CESA defines “endangered species” as “a native species or subspecies of a bird, mammal, fish, amphibian, reptile, or plant which is in serious danger of becoming extinct.” CESA similarly defines “threatened species” as “a native species or subspecies of a bird, mammal, fish, amphibian, reptile, or plant that, although not presently threatened with extinction, is likely to become an endangered species in the foreseeable future,” and it defines “candidate species” as “a native species or subspecies of a bird, mammal, fish, amphibian, reptile, or plant” that the California Fish and Game Commission (Commission) or California Department of Fish and Wildlife has formally proposed to add the list of threatened or endangered species. Fish and Game Code §§ 2062, 2067, 2068. CESA further defines “fish” as “a wild fish, mollusk, crustacean, invertebrate, amphibian, or part, spawn, or ovum of any of those animals.”

In October 2018, a group of nonprofit organizations petitioned the Commission to list four species of bumblebees as endangered under CESA. The Commission accepted the petition in June 2019, and the bumblebees accordingly became “candidate” species pending the Commission’s decision on whether to list them under the act.

A coalition of farming groups sued, claiming that insects are not covered by the CESA definition of a “species” and that the bumblebees were therefore ineligible for listing. In November 2020, the superior court agreed with the farming groups. The court, relying in part on a 1998 California Attorney General opinion, reasoned that while the definition of “fish” included “invertebrates connected to a marine environment” (such as shellfish and crustaceans), it did not encompass “insects such as bumble bees.” The court rejected the “counterintuitive mental leap” that would be “required to conclude that bumble bees may be protected as fish.”

The court of appeal reversed. Like the superior court, the court of appeal relied on principals of statutory interpretation and legislative history, but the court of appeal ended up reaching the opposite conclusion.

First, the court concluded that the statutory definition of “fish” in section 45 of the Fish and Game Code includes all invertebrates, including insects, and not just aquatic invertebrates. The court then concluded that this definition applied to the term “fish” as that term is used in the definitions of “endangered,” “threatened,” and “candidate” species in sections 2062, 2067, and 2068 of CESA.

The court dismissed the superior court’s interpretation of CESA’s legislative history and found that this history supported including invertebrates. The court reasoned that the legislature had acknowledged that section 45 of the Fish and Game Code included the term “invertebrates” and had the opportunity to remove or alter the text of this section but did not do so. The court also dismissed the 1998 California Attorney General opinion stating that CESA does not apply to insects. The court held that the opinion had “no persuasive value under the circumstances presented” since it did not address the definition of “fish” in section 45.

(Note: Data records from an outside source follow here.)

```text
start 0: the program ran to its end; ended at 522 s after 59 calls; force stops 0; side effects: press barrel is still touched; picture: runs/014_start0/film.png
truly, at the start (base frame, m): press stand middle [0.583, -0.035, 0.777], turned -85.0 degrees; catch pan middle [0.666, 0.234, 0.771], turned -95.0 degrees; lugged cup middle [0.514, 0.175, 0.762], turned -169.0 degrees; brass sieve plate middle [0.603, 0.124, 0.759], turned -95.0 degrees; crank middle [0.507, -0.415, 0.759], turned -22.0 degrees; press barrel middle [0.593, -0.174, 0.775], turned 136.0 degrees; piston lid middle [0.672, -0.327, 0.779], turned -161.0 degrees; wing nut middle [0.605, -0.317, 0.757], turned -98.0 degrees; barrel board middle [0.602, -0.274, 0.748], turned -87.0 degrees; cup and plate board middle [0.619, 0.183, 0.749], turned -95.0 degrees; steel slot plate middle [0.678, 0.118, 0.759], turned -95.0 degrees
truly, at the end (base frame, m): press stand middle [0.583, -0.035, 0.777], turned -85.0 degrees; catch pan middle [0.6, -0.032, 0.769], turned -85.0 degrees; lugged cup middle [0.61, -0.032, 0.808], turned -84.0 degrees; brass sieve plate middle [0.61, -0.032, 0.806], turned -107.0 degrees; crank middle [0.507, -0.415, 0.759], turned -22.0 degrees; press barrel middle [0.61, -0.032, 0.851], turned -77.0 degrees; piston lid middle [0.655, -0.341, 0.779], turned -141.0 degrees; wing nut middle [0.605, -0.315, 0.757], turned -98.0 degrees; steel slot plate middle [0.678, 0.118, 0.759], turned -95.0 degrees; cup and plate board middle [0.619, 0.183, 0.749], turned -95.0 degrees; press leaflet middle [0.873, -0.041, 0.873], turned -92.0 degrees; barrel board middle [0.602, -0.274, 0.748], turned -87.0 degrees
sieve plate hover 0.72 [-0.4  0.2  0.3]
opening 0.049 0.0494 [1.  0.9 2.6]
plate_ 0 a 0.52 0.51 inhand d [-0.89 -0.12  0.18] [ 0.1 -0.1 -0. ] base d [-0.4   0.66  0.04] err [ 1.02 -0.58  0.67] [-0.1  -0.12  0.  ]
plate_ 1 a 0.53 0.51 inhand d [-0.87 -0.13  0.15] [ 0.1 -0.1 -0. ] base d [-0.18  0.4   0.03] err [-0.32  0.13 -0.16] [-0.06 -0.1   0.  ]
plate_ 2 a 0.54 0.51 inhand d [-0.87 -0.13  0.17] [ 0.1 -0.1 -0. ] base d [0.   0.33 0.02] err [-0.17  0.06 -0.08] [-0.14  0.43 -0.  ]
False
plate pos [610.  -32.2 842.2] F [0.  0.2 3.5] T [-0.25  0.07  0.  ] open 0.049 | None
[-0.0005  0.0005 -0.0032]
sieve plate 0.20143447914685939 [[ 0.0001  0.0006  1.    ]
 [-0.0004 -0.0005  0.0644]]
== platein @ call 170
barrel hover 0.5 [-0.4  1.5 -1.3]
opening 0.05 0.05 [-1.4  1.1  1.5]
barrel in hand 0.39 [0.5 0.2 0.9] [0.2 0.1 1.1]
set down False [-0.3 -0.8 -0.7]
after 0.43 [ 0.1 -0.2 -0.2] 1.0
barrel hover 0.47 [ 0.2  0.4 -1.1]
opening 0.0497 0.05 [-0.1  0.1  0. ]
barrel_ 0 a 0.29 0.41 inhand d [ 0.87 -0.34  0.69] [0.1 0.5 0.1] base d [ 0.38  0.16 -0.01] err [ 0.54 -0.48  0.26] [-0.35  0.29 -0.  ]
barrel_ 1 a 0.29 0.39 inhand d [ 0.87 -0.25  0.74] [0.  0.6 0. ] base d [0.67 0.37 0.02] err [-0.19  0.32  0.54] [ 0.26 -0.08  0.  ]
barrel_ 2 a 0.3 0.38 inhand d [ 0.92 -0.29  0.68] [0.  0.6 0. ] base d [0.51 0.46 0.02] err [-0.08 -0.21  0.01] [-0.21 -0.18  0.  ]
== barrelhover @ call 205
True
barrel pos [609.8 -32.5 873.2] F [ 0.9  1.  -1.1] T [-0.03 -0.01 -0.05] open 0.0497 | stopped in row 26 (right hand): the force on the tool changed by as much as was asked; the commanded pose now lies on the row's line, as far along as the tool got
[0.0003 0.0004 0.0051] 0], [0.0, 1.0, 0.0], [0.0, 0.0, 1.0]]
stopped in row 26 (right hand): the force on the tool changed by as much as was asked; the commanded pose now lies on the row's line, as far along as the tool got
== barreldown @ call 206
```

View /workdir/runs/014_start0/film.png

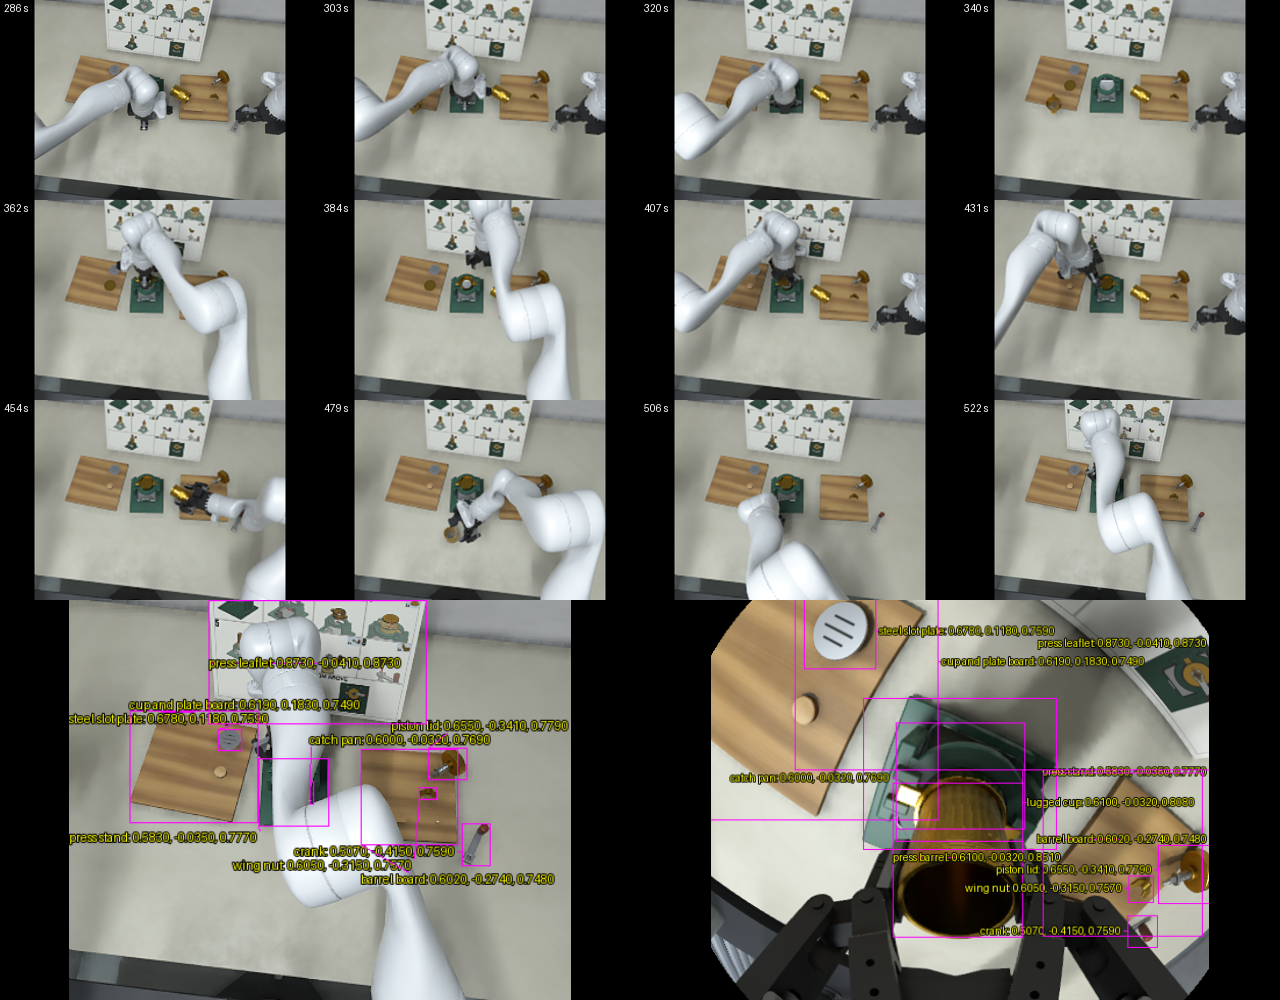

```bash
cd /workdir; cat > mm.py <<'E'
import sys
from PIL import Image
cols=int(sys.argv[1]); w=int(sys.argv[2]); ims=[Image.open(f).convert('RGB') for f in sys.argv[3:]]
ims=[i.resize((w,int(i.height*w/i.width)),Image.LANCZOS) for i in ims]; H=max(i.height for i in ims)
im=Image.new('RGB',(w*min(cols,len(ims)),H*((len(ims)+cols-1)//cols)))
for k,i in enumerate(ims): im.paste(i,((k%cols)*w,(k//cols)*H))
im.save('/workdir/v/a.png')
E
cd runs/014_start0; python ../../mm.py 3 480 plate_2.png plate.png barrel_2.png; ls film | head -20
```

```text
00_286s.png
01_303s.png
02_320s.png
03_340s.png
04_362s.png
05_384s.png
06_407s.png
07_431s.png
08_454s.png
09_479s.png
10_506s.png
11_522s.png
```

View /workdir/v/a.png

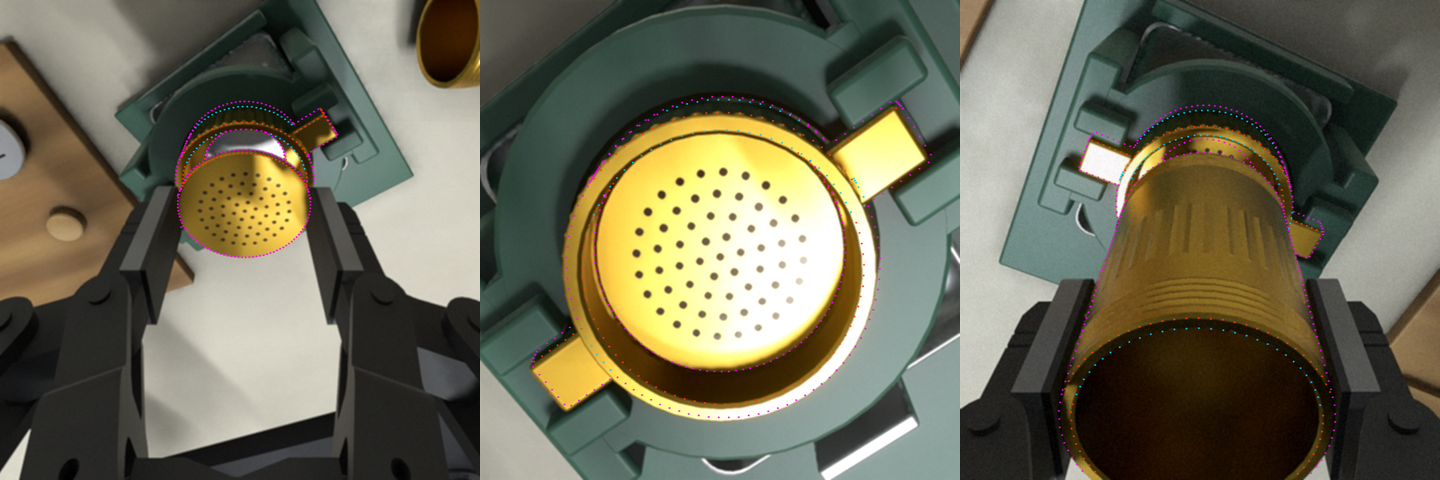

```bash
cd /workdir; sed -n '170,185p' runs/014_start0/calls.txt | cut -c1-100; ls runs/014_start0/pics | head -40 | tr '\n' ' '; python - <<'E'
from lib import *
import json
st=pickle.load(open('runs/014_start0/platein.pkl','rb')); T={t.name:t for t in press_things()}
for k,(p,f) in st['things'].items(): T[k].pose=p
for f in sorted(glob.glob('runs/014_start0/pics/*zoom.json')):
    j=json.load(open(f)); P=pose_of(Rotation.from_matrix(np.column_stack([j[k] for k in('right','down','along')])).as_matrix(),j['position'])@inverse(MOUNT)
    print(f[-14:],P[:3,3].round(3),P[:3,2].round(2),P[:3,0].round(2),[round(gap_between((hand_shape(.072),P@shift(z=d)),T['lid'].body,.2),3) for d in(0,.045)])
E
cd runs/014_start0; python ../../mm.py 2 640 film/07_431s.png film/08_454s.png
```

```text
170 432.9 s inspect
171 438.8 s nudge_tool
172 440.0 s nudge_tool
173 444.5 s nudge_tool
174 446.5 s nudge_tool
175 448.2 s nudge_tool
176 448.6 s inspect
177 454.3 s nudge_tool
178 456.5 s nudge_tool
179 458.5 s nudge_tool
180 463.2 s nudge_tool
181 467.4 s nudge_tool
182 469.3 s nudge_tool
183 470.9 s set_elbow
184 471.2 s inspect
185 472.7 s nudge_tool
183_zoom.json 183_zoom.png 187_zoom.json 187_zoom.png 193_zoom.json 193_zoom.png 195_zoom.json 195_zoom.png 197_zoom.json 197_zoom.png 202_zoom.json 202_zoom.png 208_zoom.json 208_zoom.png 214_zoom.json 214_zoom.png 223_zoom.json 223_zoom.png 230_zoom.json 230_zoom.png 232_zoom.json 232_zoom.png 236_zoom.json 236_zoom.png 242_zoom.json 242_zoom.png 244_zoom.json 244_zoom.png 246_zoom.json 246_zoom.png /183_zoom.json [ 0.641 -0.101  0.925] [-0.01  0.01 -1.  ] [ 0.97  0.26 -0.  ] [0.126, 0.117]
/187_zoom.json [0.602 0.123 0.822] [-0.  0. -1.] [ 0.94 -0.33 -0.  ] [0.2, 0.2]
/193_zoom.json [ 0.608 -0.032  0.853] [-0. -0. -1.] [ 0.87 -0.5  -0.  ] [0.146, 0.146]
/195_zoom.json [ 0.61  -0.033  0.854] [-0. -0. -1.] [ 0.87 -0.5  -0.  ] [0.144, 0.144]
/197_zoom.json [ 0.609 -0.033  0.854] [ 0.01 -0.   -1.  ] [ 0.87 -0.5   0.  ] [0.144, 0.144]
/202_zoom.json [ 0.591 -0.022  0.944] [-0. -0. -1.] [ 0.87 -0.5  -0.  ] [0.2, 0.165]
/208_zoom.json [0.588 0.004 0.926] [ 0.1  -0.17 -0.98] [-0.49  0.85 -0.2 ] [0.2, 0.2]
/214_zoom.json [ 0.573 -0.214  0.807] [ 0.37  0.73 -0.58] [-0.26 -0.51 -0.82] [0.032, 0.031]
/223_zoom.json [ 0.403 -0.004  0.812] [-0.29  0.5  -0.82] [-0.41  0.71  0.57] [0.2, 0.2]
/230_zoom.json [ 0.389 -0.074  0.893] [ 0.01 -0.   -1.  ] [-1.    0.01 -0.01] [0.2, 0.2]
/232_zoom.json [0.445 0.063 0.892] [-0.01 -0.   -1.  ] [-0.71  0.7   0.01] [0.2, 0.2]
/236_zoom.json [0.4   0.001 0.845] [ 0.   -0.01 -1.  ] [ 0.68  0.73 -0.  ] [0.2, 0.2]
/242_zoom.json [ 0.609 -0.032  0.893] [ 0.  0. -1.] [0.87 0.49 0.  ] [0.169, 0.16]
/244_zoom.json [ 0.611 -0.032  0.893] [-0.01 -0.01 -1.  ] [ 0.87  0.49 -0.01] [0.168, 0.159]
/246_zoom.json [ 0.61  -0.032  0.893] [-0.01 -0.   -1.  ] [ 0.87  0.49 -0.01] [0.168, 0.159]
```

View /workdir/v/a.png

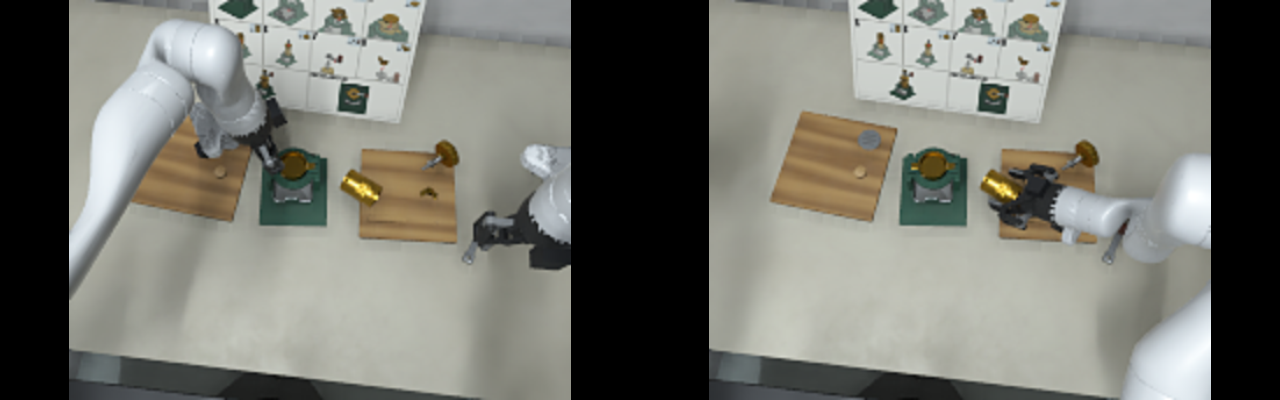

Next, the court evaluated the language and legislative history of the CESA to determine whether the legislature intended to include terrestrial invertebrates in addition to aquatic invertebrates. The court held that the definition of “fish” should be interpreted liberally and that this interpretation is supported by the legislative history. The language in section 2067, which defines “threatened species,” designates all animals determined by the commission as “rare” prior to 1985 as a “threatened species.” The court reasoned that this constitutes express language allowing for the designation of terrestrial invertebrates, since a terrestrial mollusk was designated as “rare” prior to 1985.

The then court struck down the remaining arguments presented for excluding insects from CESA’s coverage.

  • The court found unpersuasive the Office of Administrative Law’s 1980 determination that butterflies could not be listed under the 1970 CESA legislation, on the ground that this determination lacked sufficient reasoning why terrestrial invertebrates could not be listed.
  • The court similarly found unpersuasive the arguments for excluding insects based on Fish and Game Code section 1021, which provides for ways to mitigate impacts on the monarch butterfly. The court concluded that the enactment of this section did not modify or amend any provision of CESA, and it dismissed as “fleeting” statements in the legislative history for this provision that the butterflies were not protected under CESA. The court concluded that this statutory provision had no bearing on the issues presented in this case.
  • The court dismissed the statement that CESA does not include insects that was contained in a senate report for a bill that was never enacted, finding that the legislative history for an unenacted bill cannot refute the legislative intent for a statute it did enact.
  • The court dismissed a 1987 court of appeal opinion that stated that CESA does not protect butterflies, on the ground that the court in that case did not explain its reasoning or address section 45.
  • Lastly, the court dismissed arguments based on canons of statutory interpretation that would favor excluding insects, on the ground that use of these cannons would be “directly at odds” with the legislature’s implicit approval of the Commission’s prior listing of a terrestrial invertebrate and with the court’s “duty to liberally construe” CESA’s protective provisions.

Based on all of these grounds, the court concluded: “Although the term fish is colloquially and commonly understood to refer to aquatic species, the term of art employed by the Legislature in the definition of fish in section 45 is not so limited.” (Court’s original emphasis.)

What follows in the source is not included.